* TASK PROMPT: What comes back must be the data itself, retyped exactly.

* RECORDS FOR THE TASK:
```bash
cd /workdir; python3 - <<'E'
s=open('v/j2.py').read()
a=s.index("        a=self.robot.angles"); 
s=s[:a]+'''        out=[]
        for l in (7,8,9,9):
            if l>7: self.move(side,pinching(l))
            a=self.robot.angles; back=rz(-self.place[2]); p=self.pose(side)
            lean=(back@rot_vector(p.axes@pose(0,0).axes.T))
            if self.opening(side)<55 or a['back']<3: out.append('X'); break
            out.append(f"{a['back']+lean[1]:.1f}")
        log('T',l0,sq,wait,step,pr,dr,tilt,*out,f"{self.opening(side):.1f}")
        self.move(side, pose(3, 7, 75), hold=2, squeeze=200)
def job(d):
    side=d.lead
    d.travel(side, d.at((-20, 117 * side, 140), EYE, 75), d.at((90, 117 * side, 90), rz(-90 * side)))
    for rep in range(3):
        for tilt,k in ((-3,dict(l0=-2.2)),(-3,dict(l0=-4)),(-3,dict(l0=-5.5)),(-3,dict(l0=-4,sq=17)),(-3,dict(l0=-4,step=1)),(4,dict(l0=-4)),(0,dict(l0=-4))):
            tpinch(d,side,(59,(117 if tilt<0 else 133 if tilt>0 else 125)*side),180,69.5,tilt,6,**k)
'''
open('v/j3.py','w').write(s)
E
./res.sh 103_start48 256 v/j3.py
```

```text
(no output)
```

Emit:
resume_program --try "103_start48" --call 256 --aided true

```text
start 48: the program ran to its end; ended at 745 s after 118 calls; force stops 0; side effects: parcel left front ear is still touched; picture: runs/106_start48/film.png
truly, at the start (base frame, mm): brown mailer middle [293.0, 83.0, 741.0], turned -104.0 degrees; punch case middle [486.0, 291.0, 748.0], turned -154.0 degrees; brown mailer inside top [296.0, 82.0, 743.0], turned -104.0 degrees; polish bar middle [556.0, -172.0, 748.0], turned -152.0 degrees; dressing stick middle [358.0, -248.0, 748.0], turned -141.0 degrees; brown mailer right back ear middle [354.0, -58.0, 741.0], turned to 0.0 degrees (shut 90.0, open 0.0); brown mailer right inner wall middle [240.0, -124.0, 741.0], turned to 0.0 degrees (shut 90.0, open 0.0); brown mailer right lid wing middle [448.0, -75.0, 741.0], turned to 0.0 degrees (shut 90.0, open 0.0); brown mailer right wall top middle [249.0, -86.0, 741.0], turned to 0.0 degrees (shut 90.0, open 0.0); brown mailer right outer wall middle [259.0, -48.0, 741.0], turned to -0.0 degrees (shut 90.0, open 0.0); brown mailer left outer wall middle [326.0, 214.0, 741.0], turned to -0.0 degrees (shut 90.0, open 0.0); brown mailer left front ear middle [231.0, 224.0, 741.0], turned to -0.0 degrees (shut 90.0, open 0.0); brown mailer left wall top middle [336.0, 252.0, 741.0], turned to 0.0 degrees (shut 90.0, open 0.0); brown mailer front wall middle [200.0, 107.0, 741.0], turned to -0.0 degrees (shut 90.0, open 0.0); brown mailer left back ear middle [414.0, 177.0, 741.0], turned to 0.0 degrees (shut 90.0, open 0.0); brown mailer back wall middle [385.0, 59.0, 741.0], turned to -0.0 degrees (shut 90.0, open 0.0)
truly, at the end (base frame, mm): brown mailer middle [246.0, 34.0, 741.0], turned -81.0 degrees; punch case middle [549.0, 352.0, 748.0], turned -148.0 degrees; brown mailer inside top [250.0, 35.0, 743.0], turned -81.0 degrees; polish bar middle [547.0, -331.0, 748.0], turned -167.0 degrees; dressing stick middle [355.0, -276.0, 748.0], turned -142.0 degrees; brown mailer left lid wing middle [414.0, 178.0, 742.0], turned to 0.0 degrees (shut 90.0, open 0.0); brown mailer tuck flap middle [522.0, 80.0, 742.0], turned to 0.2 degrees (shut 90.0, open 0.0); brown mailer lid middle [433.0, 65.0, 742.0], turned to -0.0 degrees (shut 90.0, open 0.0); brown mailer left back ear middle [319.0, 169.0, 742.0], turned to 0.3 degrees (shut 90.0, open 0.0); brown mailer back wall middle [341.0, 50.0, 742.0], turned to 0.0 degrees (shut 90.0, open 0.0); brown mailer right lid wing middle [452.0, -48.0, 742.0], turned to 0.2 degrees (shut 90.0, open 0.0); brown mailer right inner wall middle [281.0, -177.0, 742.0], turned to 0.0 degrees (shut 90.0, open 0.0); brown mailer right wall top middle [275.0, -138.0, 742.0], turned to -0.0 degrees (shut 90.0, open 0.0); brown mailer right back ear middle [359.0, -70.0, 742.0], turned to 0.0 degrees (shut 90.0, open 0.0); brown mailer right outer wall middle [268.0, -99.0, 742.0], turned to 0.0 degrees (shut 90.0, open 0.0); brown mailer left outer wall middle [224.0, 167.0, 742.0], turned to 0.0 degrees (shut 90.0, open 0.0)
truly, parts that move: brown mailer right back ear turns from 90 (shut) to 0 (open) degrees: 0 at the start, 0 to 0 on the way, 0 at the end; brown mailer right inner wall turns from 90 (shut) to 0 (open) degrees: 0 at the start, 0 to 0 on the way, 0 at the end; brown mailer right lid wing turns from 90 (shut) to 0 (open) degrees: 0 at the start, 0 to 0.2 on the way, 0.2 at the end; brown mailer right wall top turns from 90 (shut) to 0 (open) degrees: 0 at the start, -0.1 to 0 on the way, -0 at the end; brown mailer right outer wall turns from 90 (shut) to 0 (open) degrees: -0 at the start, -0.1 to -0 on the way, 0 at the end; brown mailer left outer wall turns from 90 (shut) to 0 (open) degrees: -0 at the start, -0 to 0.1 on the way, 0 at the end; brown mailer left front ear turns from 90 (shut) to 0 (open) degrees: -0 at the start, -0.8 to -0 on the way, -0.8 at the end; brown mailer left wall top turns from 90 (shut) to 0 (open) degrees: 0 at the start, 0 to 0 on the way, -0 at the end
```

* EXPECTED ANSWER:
```bash
cd /workdir; python3 - <<'E'
s=open('v/j2.py').read()
a=s.index("        a=self.robot.angles"); 
s=s[:a]+'''        out=[]
        for l in (7,8,9,9):
            if l>7: self.move(side,pinching(l))
            a=self.robot.angles; back=rz(-self.place[2]); p=self.pose(side)
            lean=(back@rot_vector(p.axes@pose(0,0).axes.T))
            if self.opening(side)<55 or a['back']<3: out.append('X'); break
            out.append(f"{a['back']+lean[1]:.1f}")
        log('T',l0,sq,wait,step,pr,dr,tilt,*out,f"{self.opening(side):.1f}")
        self.move(side, pose(3, 7, 75), hold=2, squeeze=200)
def job(d):
    side=d.lead
    d.travel(side, d.at((-20, 117 * side, 140), EYE, 75), d.at((90, 117 * side, 90), rz(-90 * side)))
    for rep in range(3):
        for tilt,k in ((-3,dict(l0=-2.2)),(-3,dict(l0=-4)),(-3,dict(l0=-5.5)),(-3,dict(l0=-4,sq=17)),(-3,dict(l0=-4,step=1)),(4,dict(l0=-4)),(0,dict(l0=-4))):
            tpinch(d,side,(59,(117 if tilt<0 else 133 if tilt>0 else 125)*side),180,69.5,tilt,6,**k)
'''
open('v/j3.py','w').write(s)
E
./res.sh 103_start48 256 v/j3.py
```

```text
(no output)
```

Emit:
resume_program --try "103_start48" --call 256 --aided true

```text
start 48: the program ran to its end; ended at 745 s after 118 calls; force stops 0; side effects: parcel left front ear is still touched; picture: runs/106_start48/film.png
truly, at the start (base frame, mm): brown mailer middle [293.0, 83.0, 741.0], turned -104.0 degrees; punch case middle [486.0, 291.0, 748.0], turned -154.0 degrees; brown mailer inside top [296.0, 82.0, 743.0], turned -104.0 degrees; polish bar middle [556.0, -172.0, 748.0], turned -152.0 degrees; dressing stick middle [358.0, -248.0, 748.0], turned -141.0 degrees; brown mailer right back ear middle [354.0, -58.0, 741.0], turned to 0.0 degrees (shut 90.0, open 0.0); brown mailer right inner wall middle [240.0, -124.0, 741.0], turned to 0.0 degrees (shut 90.0, open 0.0); brown mailer right lid wing middle [448.0, -75.0, 741.0], turned to 0.0 degrees (shut 90.0, open 0.0); brown mailer right wall top middle [249.0, -86.0, 741.0], turned to 0.0 degrees (shut 90.0, open 0.0); brown mailer right outer wall middle [259.0, -48.0, 741.0], turned to -0.0 degrees (shut 90.0, open 0.0); brown mailer left outer wall middle [326.0, 214.0, 741.0], turned to -0.0 degrees (shut 90.0, open 0.0); brown mailer left front ear middle [231.0, 224.0, 741.0], turned to -0.0 degrees (shut 90.0, open 0.0); brown mailer left wall top middle [336.0, 252.0, 741.0], turned to 0.0 degrees (shut 90.0, open 0.0); brown mailer front wall middle [200.0, 107.0, 741.0], turned to -0.0 degrees (shut 90.0, open 0.0); brown mailer left back ear middle [414.0, 177.0, 741.0], turned to 0.0 degrees (shut 90.0, open 0.0); brown mailer back wall middle [385.0, 59.0, 741.0], turned to -0.0 degrees (shut 90.0, open 0.0)
truly, at the end (base frame, mm): brown mailer middle [246.0, 34.0, 741.0], turned -81.0 degrees; punch case middle [549.0, 352.0, 748.0], turned -148.0 degrees; brown mailer inside top [250.0, 35.0, 743.0], turned -81.0 degrees; polish bar middle [547.0, -331.0, 748.0], turned -167.0 degrees; dressing stick middle [355.0, -276.0, 748.0], turned -142.0 degrees; brown mailer left lid wing middle [414.0, 178.0, 742.0], turned to 0.0 degrees (shut 90.0, open 0.0); brown mailer tuck flap middle [522.0, 80.0, 742.0], turned to 0.2 degrees (shut 90.0, open 0.0); brown mailer lid middle [433.0, 65.0, 742.0], turned to -0.0 degrees (shut 90.0, open 0.0); brown mailer left back ear middle [319.0, 169.0, 742.0], turned to 0.3 degrees (shut 90.0, open 0.0); brown mailer back wall middle [341.0, 50.0, 742.0], turned to 0.0 degrees (shut 90.0, open 0.0); brown mailer right lid wing middle [452.0, -48.0, 742.0], turned to 0.2 degrees (shut 90.0, open 0.0); brown mailer right inner wall middle [281.0, -177.0, 742.0], turned to 0.0 degrees (shut 90.0, open 0.0); brown mailer right wall top middle [275.0, -138.0, 742.0], turned to -0.0 degrees (shut 90.0, open 0.0); brown mailer right back ear middle [359.0, -70.0, 742.0], turned to 0.0 degrees (shut 90.0, open 0.0); brown mailer right outer wall middle [268.0, -99.0, 742.0], turned to 0.0 degrees (shut 90.0, open 0.0); brown mailer left outer wall middle [224.0, 167.0, 742.0], turned to 0.0 degrees (shut 90.0, open 0.0)
truly, parts that move: brown mailer right back ear turns from 90 (shut) to 0 (open) degrees: 0 at the start, 0 to 0 on the way, 0 at the end; brown mailer right inner wall turns from 90 (shut) to 0 (open) degrees: 0 at the start, 0 to 0 on the way, 0 at the end; brown mailer right lid wing turns from 90 (shut) to 0 (open) degrees: 0 at the start, 0 to 0.2 on the way, 0.2 at the end; brown mailer right wall top turns from 90 (shut) to 0 (open) degrees: 0 at the start, -0.1 to 0 on the way, -0 at the end; brown mailer right outer wall turns from 90 (shut) to 0 (open) degrees: -0 at the start, -0.1 to -0 on the way, 0 at the end; brown mailer left outer wall turns from 90 (shut) to 0 (open) degrees: -0 at the start, -0 to 0.1 on the way, 0 at the end; brown mailer left front ear turns from 90 (shut) to 0 (open) degrees: -0 at the start, -0.8 to -0 on the way, -0.8 at the end; brown mailer left wall top turns from 90 (shut) to 0 (open) degrees: 0 at the start, 0 to 0 on the way, -0 at the end
```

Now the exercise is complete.